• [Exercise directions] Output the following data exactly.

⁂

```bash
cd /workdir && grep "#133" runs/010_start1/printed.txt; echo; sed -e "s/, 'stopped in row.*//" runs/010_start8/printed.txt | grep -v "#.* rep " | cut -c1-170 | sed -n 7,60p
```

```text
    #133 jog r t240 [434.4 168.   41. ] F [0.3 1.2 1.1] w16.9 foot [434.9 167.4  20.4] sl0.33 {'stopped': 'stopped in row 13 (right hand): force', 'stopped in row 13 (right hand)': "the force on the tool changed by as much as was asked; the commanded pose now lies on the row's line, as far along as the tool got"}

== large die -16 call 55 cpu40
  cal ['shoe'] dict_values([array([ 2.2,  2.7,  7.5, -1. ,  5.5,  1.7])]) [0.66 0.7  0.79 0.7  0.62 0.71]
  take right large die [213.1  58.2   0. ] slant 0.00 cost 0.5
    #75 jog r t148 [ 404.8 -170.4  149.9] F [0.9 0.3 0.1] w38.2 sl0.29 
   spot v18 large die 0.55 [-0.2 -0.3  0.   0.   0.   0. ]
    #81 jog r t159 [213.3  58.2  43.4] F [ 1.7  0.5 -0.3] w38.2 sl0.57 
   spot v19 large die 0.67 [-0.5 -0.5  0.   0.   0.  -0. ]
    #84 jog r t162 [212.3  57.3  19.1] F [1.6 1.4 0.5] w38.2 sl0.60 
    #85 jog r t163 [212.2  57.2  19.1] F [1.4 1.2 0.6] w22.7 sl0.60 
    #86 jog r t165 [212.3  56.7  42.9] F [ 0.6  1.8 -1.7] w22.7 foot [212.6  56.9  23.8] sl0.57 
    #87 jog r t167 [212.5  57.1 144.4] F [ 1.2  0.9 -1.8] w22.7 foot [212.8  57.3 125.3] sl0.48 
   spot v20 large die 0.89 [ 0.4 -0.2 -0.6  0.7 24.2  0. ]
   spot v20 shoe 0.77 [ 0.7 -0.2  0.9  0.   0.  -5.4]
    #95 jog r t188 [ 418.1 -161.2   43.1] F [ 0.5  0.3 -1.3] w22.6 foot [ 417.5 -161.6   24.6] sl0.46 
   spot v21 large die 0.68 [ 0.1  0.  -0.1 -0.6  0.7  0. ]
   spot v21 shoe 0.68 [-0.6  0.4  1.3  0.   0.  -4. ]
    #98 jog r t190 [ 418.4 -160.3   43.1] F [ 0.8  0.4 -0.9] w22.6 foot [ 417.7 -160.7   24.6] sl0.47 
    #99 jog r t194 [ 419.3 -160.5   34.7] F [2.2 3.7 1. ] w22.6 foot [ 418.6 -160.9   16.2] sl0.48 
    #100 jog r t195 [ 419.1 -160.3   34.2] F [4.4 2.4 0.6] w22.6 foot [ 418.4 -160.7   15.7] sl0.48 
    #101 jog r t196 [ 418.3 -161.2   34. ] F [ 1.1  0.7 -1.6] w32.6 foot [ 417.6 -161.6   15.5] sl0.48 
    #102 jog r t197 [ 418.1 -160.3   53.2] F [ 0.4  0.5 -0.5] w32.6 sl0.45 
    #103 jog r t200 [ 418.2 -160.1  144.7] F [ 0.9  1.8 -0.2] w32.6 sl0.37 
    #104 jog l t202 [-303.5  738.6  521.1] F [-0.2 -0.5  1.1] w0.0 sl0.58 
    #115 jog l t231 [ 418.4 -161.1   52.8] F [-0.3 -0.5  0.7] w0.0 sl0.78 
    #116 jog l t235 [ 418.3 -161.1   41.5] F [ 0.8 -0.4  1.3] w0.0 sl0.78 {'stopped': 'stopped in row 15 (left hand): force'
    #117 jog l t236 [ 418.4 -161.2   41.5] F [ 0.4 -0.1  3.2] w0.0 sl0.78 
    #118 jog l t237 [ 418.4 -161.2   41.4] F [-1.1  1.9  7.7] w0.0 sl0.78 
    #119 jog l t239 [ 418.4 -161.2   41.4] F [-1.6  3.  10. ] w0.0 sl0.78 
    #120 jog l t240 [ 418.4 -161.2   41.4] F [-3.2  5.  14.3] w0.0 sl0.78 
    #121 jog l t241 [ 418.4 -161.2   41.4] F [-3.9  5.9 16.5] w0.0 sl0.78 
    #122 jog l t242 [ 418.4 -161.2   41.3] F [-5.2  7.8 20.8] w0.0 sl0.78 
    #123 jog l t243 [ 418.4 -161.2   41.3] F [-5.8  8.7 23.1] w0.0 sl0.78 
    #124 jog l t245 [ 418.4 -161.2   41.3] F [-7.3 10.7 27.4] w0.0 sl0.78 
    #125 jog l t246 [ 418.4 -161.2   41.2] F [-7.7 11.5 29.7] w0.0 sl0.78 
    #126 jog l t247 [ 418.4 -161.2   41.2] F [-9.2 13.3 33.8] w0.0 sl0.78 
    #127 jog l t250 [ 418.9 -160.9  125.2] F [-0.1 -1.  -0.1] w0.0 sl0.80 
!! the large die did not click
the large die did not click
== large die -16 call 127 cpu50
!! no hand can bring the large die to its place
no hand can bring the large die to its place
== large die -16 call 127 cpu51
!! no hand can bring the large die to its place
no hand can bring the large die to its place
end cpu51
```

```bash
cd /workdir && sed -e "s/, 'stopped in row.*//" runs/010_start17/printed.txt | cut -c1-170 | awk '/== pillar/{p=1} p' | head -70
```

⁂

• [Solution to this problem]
```bash
cd /workdir && grep "#133" runs/010_start1/printed.txt; echo; sed -e "s/, 'stopped in row.*//" runs/010_start8/printed.txt | grep -v "#.* rep " | cut -c1-170 | sed -n 7,60p
```

```text
    #133 jog r t240 [434.4 168.   41. ] F [0.3 1.2 1.1] w16.9 foot [434.9 167.4  20.4] sl0.33 {'stopped': 'stopped in row 13 (right hand): force', 'stopped in row 13 (right hand)': "the force on the tool changed by as much as was asked; the commanded pose now lies on the row's line, as far along as the tool got"}

== large die -16 call 55 cpu40
  cal ['shoe'] dict_values([array([ 2.2,  2.7,  7.5, -1. ,  5.5,  1.7])]) [0.66 0.7  0.79 0.7  0.62 0.71]
  take right large die [213.1  58.2   0. ] slant 0.00 cost 0.5
    #75 jog r t148 [ 404.8 -170.4  149.9] F [0.9 0.3 0.1] w38.2 sl0.29 
   spot v18 large die 0.55 [-0.2 -0.3  0.   0.   0.   0. ]
    #81 jog r t159 [213.3  58.2  43.4] F [ 1.7  0.5 -0.3] w38.2 sl0.57 
   spot v19 large die 0.67 [-0.5 -0.5  0.   0.   0.  -0. ]
    #84 jog r t162 [212.3  57.3  19.1] F [1.6 1.4 0.5] w38.2 sl0.60 
    #85 jog r t163 [212.2  57.2  19.1] F [1.4 1.2 0.6] w22.7 sl0.60 
    #86 jog r t165 [212.3  56.7  42.9] F [ 0.6  1.8 -1.7] w22.7 foot [212.6  56.9  23.8] sl0.57 
    #87 jog r t167 [212.5  57.1 144.4] F [ 1.2  0.9 -1.8] w22.7 foot [212.8  57.3 125.3] sl0.48 
   spot v20 large die 0.89 [ 0.4 -0.2 -0.6  0.7 24.2  0. ]
   spot v20 shoe 0.77 [ 0.7 -0.2  0.9  0.   0.  -5.4]
    #95 jog r t188 [ 418.1 -161.2   43.1] F [ 0.5  0.3 -1.3] w22.6 foot [ 417.5 -161.6   24.6] sl0.46 
   spot v21 large die 0.68 [ 0.1  0.  -0.1 -0.6  0.7  0. ]
   spot v21 shoe 0.68 [-0.6  0.4  1.3  0.   0.  -4. ]
    #98 jog r t190 [ 418.4 -160.3   43.1] F [ 0.8  0.4 -0.9] w22.6 foot [ 417.7 -160.7   24.6] sl0.47 
    #99 jog r t194 [ 419.3 -160.5   34.7] F [2.2 3.7 1. ] w22.6 foot [ 418.6 -160.9   16.2] sl0.48 
    #100 jog r t195 [ 419.1 -160.3   34.2] F [4.4 2.4 0.6] w22.6 foot [ 418.4 -160.7   15.7] sl0.48 
    #101 jog r t196 [ 418.3 -161.2   34. ] F [ 1.1  0.7 -1.6] w32.6 foot [ 417.6 -161.6   15.5] sl0.48 
    #102 jog r t197 [ 418.1 -160.3   53.2] F [ 0.4  0.5 -0.5] w32.6 sl0.45 
    #103 jog r t200 [ 418.2 -160.1  144.7] F [ 0.9  1.8 -0.2] w32.6 sl0.37 
    #104 jog l t202 [-303.5  738.6  521.1] F [-0.2 -0.5  1.1] w0.0 sl0.58 
    #115 jog l t231 [ 418.4 -161.1   52.8] F [-0.3 -0.5  0.7] w0.0 sl0.78 
    #116 jog l t235 [ 418.3 -161.1   41.5] F [ 0.8 -0.4  1.3] w0.0 sl0.78 {'stopped': 'stopped in row 15 (left hand): force'
    #117 jog l t236 [ 418.4 -161.2   41.5] F [ 0.4 -0.1  3.2] w0.0 sl0.78 
    #118 jog l t237 [ 418.4 -161.2   41.4] F [-1.1  1.9  7.7] w0.0 sl0.78 
    #119 jog l t239 [ 418.4 -161.2   41.4] F [-1.6  3.  10. ] w0.0 sl0.78 
    #120 jog l t240 [ 418.4 -161.2   41.4] F [-3.2  5.  14.3] w0.0 sl0.78 
    #121 jog l t241 [ 418.4 -161.2   41.4] F [-3.9  5.9 16.5] w0.0 sl0.78 
    #122 jog l t242 [ 418.4 -161.2   41.3] F [-5.2  7.8 20.8] w0.0 sl0.78 
    #123 jog l t243 [ 418.4 -161.2   41.3] F [-5.8  8.7 23.1] w0.0 sl0.78 
    #124 jog l t245 [ 418.4 -161.2   41.3] F [-7.3 10.7 27.4] w0.0 sl0.78 
    #125 jog l t246 [ 418.4 -161.2   41.2] F [-7.7 11.5 29.7] w0.0 sl0.78 
    #126 jog l t247 [ 418.4 -161.2   41.2] F [-9.2 13.3 33.8] w0.0 sl0.78 
    #127 jog l t250 [ 418.9 -160.9  125.2] F [-0.1 -1.  -0.1] w0.0 sl0.80 
!! the large die did not click
the large die did not click
== large die -16 call 127 cpu50
!! no hand can bring the large die to its place
no hand can bring the large die to its place
== large die -16 call 127 cpu51
!! no hand can bring the large die to its place
no hand can bring the large die to its place
end cpu51
```

```bash
cd /workdir && sed -e "s/, 'stopped in row.*//" runs/010_start17/printed.txt | cut -c1-170 | awk '/== pillar/{p=1} p' | head -70
```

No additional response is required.